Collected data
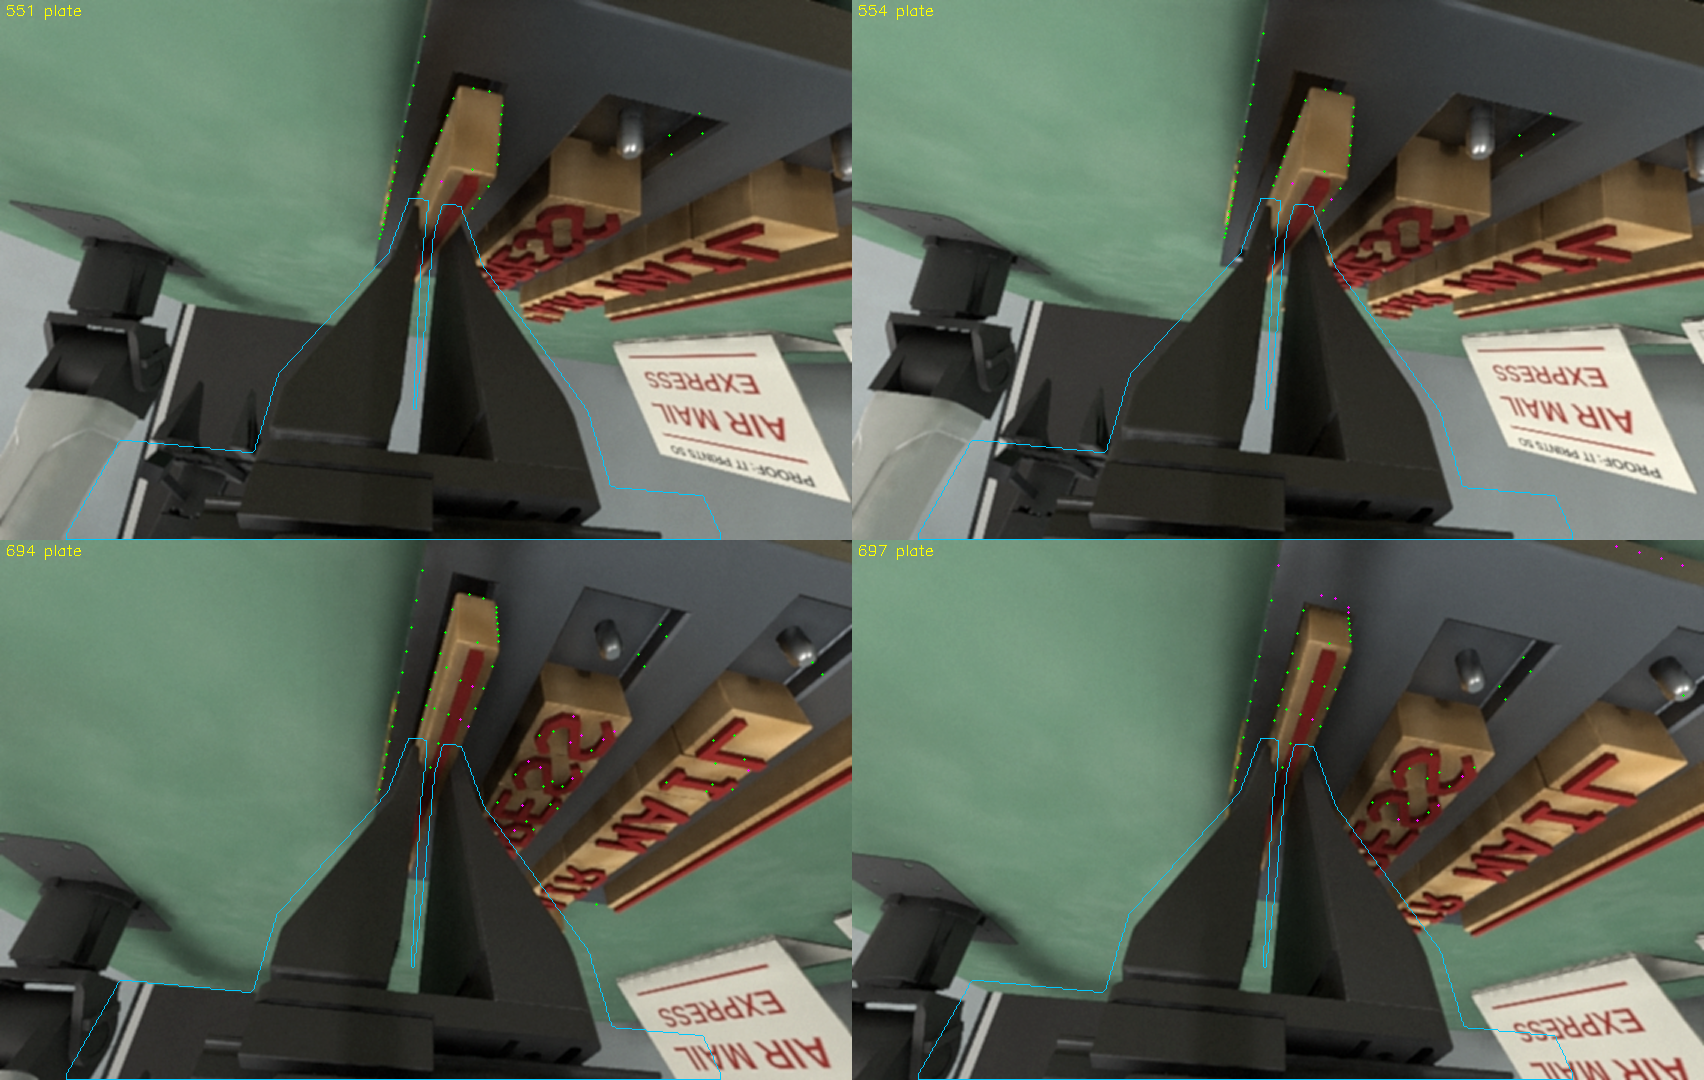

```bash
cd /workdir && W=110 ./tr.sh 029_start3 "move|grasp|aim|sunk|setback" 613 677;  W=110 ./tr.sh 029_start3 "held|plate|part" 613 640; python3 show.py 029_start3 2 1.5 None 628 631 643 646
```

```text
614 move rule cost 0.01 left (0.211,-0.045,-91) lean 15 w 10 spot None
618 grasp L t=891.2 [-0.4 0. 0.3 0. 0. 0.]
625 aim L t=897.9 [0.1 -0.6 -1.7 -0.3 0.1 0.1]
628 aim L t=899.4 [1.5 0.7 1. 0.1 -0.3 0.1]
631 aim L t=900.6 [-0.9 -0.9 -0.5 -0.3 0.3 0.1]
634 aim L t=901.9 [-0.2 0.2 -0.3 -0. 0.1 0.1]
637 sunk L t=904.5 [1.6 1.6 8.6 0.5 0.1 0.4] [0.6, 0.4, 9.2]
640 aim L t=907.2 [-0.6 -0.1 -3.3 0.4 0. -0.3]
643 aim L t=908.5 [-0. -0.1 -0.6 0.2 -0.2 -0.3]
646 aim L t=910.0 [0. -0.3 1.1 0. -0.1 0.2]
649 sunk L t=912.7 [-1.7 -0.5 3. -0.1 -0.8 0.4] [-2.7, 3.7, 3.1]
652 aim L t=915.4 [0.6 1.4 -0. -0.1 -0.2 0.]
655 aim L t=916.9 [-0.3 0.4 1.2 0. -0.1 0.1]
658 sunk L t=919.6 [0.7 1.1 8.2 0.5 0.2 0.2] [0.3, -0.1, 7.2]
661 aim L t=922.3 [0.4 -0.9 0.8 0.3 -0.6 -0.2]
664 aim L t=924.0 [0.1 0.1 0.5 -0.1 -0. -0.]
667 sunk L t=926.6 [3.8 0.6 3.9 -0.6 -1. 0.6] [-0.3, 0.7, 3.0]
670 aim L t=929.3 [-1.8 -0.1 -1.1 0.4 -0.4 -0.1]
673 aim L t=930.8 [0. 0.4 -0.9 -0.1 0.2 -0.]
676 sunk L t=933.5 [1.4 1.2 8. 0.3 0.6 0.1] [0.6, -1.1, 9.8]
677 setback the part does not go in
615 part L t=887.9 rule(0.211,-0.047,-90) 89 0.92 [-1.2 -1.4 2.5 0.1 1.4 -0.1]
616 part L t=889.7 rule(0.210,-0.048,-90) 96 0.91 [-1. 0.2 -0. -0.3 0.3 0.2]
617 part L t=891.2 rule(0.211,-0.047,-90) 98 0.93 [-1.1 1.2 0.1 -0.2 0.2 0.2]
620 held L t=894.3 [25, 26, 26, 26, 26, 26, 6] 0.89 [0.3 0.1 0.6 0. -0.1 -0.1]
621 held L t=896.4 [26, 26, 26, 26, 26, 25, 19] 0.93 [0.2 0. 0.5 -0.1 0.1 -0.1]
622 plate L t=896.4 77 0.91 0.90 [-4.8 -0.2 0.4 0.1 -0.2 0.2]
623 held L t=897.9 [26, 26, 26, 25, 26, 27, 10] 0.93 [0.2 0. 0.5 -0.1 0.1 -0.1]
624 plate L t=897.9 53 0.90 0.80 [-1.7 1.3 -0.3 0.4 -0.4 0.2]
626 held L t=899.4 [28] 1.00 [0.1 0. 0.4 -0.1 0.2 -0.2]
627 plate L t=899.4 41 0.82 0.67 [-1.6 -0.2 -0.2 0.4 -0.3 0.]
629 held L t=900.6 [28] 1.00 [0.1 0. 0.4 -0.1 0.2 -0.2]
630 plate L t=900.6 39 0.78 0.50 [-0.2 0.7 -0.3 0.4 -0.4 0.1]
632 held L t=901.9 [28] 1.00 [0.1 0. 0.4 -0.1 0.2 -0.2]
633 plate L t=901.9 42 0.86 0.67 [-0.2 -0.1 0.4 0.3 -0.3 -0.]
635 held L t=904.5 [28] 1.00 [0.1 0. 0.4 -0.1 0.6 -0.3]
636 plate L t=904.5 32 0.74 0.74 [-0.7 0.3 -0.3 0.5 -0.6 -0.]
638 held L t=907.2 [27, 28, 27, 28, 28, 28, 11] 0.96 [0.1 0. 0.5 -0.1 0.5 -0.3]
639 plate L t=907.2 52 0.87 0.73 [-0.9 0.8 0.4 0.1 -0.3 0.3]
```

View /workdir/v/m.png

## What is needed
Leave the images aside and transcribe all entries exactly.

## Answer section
```bash
cd /workdir && W=110 ./tr.sh 029_start3 "move|grasp|aim|sunk|setback" 613 677;  W=110 ./tr.sh 029_start3 "held|plate|part" 613 640; python3 show.py 029_start3 2 1.5 None 628 631 643 646
```

```text
614 move rule cost 0.01 left (0.211,-0.045,-91) lean 15 w 10 spot None
618 grasp L t=891.2 [-0.4 0. 0.3 0. 0. 0.]
625 aim L t=897.9 [0.1 -0.6 -1.7 -0.3 0.1 0.1]
628 aim L t=899.4 [1.5 0.7 1. 0.1 -0.3 0.1]
631 aim L t=900.6 [-0.9 -0.9 -0.5 -0.3 0.3 0.1]
634 aim L t=901.9 [-0.2 0.2 -0.3 -0. 0.1 0.1]
637 sunk L t=904.5 [1.6 1.6 8.6 0.5 0.1 0.4] [0.6, 0.4, 9.2]
640 aim L t=907.2 [-0.6 -0.1 -3.3 0.4 0. -0.3]
643 aim L t=908.5 [-0. -0.1 -0.6 0.2 -0.2 -0.3]
646 aim L t=910.0 [0. -0.3 1.1 0. -0.1 0.2]
649 sunk L t=912.7 [-1.7 -0.5 3. -0.1 -0.8 0.4] [-2.7, 3.7, 3.1]
652 aim L t=915.4 [0.6 1.4 -0. -0.1 -0.2 0.]
655 aim L t=916.9 [-0.3 0.4 1.2 0. -0.1 0.1]
658 sunk L t=919.6 [0.7 1.1 8.2 0.5 0.2 0.2] [0.3, -0.1, 7.2]
661 aim L t=922.3 [0.4 -0.9 0.8 0.3 -0.6 -0.2]
664 aim L t=924.0 [0.1 0.1 0.5 -0.1 -0. -0.]
667 sunk L t=926.6 [3.8 0.6 3.9 -0.6 -1. 0.6] [-0.3, 0.7, 3.0]
670 aim L t=929.3 [-1.8 -0.1 -1.1 0.4 -0.4 -0.1]
673 aim L t=930.8 [0. 0.4 -0.9 -0.1 0.2 -0.]
676 sunk L t=933.5 [1.4 1.2 8. 0.3 0.6 0.1] [0.6, -1.1, 9.8]
677 setback the part does not go in
615 part L t=887.9 rule(0.211,-0.047,-90) 89 0.92 [-1.2 -1.4 2.5 0.1 1.4 -0.1]
616 part L t=889.7 rule(0.210,-0.048,-90) 96 0.91 [-1. 0.2 -0. -0.3 0.3 0.2]
617 part L t=891.2 rule(0.211,-0.047,-90) 98 0.93 [-1.1 1.2 0.1 -0.2 0.2 0.2]
620 held L t=894.3 [25, 26, 26, 26, 26, 26, 6] 0.89 [0.3 0.1 0.6 0. -0.1 -0.1]
621 held L t=896.4 [26, 26, 26, 26, 26, 25, 19] 0.93 [0.2 0. 0.5 -0.1 0.1 -0.1]
622 plate L t=896.4 77 0.91 0.90 [-4.8 -0.2 0.4 0.1 -0.2 0.2]
623 held L t=897.9 [26, 26, 26, 25, 26, 27, 10] 0.93 [0.2 0. 0.5 -0.1 0.1 -0.1]
624 plate L t=897.9 53 0.90 0.80 [-1.7 1.3 -0.3 0.4 -0.4 0.2]
626 held L t=899.4 [28] 1.00 [0.1 0. 0.4 -0.1 0.2 -0.2]
627 plate L t=899.4 41 0.82 0.67 [-1.6 -0.2 -0.2 0.4 -0.3 0.]
629 held L t=900.6 [28] 1.00 [0.1 0. 0.4 -0.1 0.2 -0.2]
630 plate L t=900.6 39 0.78 0.50 [-0.2 0.7 -0.3 0.4 -0.4 0.1]
632 held L t=901.9 [28] 1.00 [0.1 0. 0.4 -0.1 0.2 -0.2]
633 plate L t=901.9 42 0.86 0.67 [-0.2 -0.1 0.4 0.3 -0.3 -0.]
635 held L t=904.5 [28] 1.00 [0.1 0. 0.4 -0.1 0.6 -0.3]
636 plate L t=904.5 32 0.74 0.74 [-0.7 0.3 -0.3 0.5 -0.6 -0.]
638 held L t=907.2 [27, 28, 27, 28, 28, 28, 11] 0.96 [0.1 0. 0.5 -0.1 0.5 -0.3]
639 plate L t=907.2 52 0.87 0.73 [-0.9 0.8 0.4 0.1 -0.3 0.3]
```

View /workdir/v/m.png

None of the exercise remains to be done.